Pastor condenado por abusar de su hijastra confesó que cavó hoyo para ocultar el cuerpo
En una impactante revelación, José Ramírez, el pastor cristiano condenado a más de 43 años de cárcel por abuso sexual y secuestro de su hijastra en Chinchiná, Caldas, admitió en una entrevista reciente que cavó un agujero con la intención de esconder el cuerpo de la menor. La confesión se produjo durante su participación en el videopódcast Conducta Delictiva, donde detalló los crímenes que conmocionaron a la comunidad rural.
Condena por preacuerdo y detalles escalofriantes
La condena de Ramírez fue el resultado de un preacuerdo con la Fiscalía General de la Nación, evitando así un juicio. Según el abogado de las víctimas, citado por El Tiempo, el pastor aceptó los cargos y una pena de 43 años, seis meses y un día de privación de la libertad, sin derecho a descuentos. Este acuerdo judicial permitió acelerar el proceso, pero no mitigó la gravedad de los hechos.
En la entrevista, Ramírez confesó que, entre abril del año pasado y los meses siguientes, no solo abusó sexualmente de su hijastra, sino que también planeó asesinarla a ella y a su esposa. "La decisión se tomó el lunes 28. En esos últimos tres meses, y esto sí no lo sabe nadie, empecé a batallar no solamente con accederla, sino matarla. Y no solamente a ella, sino a mi esposa", declaró el delincuente, añadiendo que enfrentaba un "ataque en mi mente" que no lograba comprender.
Intento de justificación y rechazo judicial
Lo más indignante de su relato, según expertos, es su intento de justificar los actos. Ramírez afirmó que no era consciente de los vejámenes cometidos contra la menor, atribuyéndolos a un "ataque indiscriminado de fuerzas". "No tenía la capacidad de dominar lo que hacía, no tenía la capacidad de determinar si era bueno o malo. O sea, no estaba esa conciencia", sostuvo, pese a admitir que recordaba todo con claridad.

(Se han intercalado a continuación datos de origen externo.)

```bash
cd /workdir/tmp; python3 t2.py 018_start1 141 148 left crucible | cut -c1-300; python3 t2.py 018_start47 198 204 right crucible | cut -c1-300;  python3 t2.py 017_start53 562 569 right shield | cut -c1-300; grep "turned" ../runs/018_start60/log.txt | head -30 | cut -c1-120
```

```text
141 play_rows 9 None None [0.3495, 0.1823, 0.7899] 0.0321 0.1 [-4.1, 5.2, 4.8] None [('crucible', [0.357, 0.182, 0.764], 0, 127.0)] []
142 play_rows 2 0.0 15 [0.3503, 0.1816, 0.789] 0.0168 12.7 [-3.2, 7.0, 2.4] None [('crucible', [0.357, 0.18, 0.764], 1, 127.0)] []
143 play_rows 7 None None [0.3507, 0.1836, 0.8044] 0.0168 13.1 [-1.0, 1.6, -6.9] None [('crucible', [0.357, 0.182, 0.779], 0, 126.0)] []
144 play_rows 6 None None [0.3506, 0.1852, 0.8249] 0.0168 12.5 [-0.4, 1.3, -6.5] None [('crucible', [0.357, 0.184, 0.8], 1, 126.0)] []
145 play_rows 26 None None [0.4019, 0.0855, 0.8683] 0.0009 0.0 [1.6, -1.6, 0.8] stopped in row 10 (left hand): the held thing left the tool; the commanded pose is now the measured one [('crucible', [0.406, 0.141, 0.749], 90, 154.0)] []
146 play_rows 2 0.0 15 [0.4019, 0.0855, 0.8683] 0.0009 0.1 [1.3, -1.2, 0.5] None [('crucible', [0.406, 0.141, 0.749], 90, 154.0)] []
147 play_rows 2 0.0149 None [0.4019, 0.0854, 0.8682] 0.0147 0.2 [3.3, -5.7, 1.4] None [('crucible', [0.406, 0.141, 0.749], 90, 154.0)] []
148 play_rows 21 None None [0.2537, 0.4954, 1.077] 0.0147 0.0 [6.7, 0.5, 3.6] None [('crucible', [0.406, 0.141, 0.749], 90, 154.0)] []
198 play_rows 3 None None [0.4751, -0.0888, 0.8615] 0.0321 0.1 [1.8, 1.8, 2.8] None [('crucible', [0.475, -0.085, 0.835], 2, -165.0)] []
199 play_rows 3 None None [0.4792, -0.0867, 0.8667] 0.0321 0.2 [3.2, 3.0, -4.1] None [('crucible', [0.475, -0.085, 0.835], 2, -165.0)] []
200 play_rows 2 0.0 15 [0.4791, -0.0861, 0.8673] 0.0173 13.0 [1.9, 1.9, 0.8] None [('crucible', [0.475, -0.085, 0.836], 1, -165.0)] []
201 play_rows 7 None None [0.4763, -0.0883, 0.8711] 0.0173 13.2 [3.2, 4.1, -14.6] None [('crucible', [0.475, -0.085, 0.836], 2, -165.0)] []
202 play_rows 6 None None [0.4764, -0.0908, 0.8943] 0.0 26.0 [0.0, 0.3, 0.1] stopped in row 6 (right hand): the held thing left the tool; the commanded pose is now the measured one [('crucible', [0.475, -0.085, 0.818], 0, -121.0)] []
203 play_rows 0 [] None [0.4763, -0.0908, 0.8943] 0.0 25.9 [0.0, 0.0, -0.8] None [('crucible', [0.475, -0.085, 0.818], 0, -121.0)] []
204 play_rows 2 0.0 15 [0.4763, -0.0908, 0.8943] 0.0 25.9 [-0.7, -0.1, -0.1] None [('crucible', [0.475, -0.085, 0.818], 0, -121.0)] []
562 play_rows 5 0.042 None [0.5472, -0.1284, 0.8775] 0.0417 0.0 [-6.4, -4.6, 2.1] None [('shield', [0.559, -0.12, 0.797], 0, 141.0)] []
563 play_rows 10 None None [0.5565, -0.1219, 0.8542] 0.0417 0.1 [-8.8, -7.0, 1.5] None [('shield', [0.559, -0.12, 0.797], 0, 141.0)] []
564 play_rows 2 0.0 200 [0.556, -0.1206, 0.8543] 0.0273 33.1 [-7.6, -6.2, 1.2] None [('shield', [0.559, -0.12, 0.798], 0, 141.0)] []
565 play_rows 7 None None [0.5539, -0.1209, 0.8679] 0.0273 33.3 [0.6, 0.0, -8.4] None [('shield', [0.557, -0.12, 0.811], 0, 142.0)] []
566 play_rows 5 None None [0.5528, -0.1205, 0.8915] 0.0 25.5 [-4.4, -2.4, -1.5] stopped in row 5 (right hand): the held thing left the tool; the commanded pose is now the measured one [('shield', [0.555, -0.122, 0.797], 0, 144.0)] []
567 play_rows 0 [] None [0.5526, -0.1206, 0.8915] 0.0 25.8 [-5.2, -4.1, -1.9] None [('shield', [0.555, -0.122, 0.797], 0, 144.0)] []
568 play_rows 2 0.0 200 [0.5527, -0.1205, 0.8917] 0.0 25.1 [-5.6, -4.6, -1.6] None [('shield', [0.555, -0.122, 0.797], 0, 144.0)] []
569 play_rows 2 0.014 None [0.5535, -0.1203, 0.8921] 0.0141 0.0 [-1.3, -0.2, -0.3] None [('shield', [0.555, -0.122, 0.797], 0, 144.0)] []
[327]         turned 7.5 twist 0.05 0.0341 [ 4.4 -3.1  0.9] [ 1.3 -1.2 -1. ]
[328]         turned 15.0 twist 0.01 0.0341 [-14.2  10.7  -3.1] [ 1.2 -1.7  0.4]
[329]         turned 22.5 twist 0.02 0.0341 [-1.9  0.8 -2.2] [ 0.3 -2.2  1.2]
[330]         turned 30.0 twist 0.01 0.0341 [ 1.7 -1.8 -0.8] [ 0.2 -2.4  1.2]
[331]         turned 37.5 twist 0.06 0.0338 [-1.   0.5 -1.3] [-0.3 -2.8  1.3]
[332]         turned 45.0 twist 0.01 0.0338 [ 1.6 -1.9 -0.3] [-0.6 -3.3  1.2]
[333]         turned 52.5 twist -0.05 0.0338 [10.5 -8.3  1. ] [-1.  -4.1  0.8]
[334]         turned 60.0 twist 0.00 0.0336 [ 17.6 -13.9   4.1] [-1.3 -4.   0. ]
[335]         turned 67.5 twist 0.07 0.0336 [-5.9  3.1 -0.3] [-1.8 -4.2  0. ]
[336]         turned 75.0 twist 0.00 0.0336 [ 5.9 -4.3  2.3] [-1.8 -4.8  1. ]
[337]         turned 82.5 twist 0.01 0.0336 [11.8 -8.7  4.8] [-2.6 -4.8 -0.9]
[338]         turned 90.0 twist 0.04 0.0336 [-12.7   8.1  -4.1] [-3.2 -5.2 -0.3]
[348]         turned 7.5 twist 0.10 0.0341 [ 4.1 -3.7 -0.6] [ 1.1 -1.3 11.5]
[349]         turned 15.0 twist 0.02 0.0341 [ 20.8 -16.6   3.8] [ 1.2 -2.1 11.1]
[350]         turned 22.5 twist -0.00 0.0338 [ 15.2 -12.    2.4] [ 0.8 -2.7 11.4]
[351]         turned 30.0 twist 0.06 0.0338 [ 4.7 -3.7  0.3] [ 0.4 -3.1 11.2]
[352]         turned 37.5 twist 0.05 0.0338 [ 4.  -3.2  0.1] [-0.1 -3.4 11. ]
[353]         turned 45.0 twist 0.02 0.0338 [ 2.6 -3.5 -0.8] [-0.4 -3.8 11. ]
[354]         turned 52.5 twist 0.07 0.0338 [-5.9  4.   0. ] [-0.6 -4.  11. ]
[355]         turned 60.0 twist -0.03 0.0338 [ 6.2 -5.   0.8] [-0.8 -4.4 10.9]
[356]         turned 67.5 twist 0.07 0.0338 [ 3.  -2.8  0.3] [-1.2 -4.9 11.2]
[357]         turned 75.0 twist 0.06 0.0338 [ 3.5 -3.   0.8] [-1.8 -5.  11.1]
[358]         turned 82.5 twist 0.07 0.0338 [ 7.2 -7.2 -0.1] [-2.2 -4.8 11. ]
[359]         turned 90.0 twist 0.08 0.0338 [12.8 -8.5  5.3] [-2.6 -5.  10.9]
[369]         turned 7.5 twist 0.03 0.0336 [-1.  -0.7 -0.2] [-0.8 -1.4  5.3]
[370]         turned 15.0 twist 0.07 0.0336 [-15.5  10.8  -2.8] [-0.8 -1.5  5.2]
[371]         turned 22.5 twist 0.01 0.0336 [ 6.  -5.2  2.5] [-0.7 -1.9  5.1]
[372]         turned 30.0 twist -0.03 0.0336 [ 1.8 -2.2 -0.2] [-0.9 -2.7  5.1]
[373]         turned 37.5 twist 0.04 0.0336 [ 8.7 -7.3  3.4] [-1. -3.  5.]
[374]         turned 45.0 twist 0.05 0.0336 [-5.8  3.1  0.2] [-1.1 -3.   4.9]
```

Sin embargo, la justicia rechazó estas alegaciones. El juez Segundo Penal del Circuito de Chinchiná, citado por La Patria, estableció que Ramírez actuaba en sus plenas facultades y que sus crímenes reproducían dinámicas de violencia de género. En el fallo, se destacó que estos actos violentan la integridad de la menor y reflejan estructuras sociales que normalizan la subordinación femenina, exigiendo una sanción firme del Estado para deslegitimar tales comportamientos.
Impacto comunitario y contexto del caso
El caso generó una ola de indignación en Chinchiná, donde Ramírez estuvo cerca de ser linchado por la comunidad tras conocerse los abusos. La grabación en la que se le ve cavando un hoyo el 29 de abril del año pasado circuló ampliamente, alimentando sospechas sobre sus intenciones homicidas, ahora confirmadas por su propia confesión.
Este episodio subraya la urgencia de abordar la violencia de género en entornos rurales y religiosos, donde a menudo se silencian estos crímenes. La condena de Ramírez, aunque severa, sirve como un recordatorio de que la justicia debe actuar con contundencia frente a manifestaciones de desigualdad estructural basadas en género, tal como lo resaltó el tribunal en su decisión final.